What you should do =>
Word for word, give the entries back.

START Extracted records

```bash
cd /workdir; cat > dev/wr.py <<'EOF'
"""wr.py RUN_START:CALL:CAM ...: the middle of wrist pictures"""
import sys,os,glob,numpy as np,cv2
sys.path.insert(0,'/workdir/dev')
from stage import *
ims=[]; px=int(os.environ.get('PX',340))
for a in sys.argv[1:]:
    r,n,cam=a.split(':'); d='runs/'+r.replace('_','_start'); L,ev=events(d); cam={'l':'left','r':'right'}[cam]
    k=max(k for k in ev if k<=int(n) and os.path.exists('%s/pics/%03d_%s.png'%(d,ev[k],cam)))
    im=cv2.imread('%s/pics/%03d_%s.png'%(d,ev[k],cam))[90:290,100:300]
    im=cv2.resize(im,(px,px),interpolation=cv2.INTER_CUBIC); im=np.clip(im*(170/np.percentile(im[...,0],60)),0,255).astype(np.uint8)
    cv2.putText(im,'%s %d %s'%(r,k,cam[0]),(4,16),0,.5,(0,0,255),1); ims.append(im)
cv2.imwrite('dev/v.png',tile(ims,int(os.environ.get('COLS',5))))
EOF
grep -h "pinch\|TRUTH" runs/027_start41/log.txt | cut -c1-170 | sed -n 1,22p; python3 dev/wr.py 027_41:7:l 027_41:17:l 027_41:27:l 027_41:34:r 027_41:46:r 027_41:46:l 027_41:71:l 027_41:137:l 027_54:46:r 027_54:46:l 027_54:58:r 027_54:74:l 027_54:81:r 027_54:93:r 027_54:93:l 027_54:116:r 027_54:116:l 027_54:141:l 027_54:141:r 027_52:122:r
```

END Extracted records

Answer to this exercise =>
```bash
cd /workdir; cat > dev/wr.py <<'EOF'
"""wr.py RUN_START:CALL:CAM ...: the middle of wrist pictures"""
import sys,os,glob,numpy as np,cv2
sys.path.insert(0,'/workdir/dev')
from stage import *
ims=[]; px=int(os.environ.get('PX',340))
for a in sys.argv[1:]:
    r,n,cam=a.split(':'); d='runs/'+r.replace('_','_start'); L,ev=events(d); cam={'l':'left','r':'right'}[cam]
    k=max(k for k in ev if k<=int(n) and os.path.exists('%s/pics/%03d_%s.png'%(d,ev[k],cam)))
    im=cv2.imread('%s/pics/%03d_%s.png'%(d,ev[k],cam))[90:290,100:300]
    im=cv2.resize(im,(px,px),interpolation=cv2.INTER_CUBIC); im=np.clip(im*(170/np.percentile(im[...,0],60)),0,255).astype(np.uint8)
    cv2.putText(im,'%s %d %s'%(r,k,cam[0]),(4,16),0,.5,(0,0,255),1); ims.append(im)
cv2.imwrite('dev/v.png',tile(ims,int(os.environ.get('COLS',5))))
EOF
grep -h "pinch\|TRUTH" runs/027_start41/log.txt | cut -c1-170 | sed -n 1,22p; python3 dev/wr.py 027_41:7:l 027_41:17:l 027_41:27:l 027_41:34:r 027_41:46:r 027_41:46:l 027_41:71:l 027_41:137:l 027_54:46:r 027_54:46:l 027_54:58:r 027_54:74:l 027_54:81:r 027_54:93:r 027_54:93:l 027_54:116:r 027_54:116:l 027_54:141:l 027_54:141:r 027_52:122:r
```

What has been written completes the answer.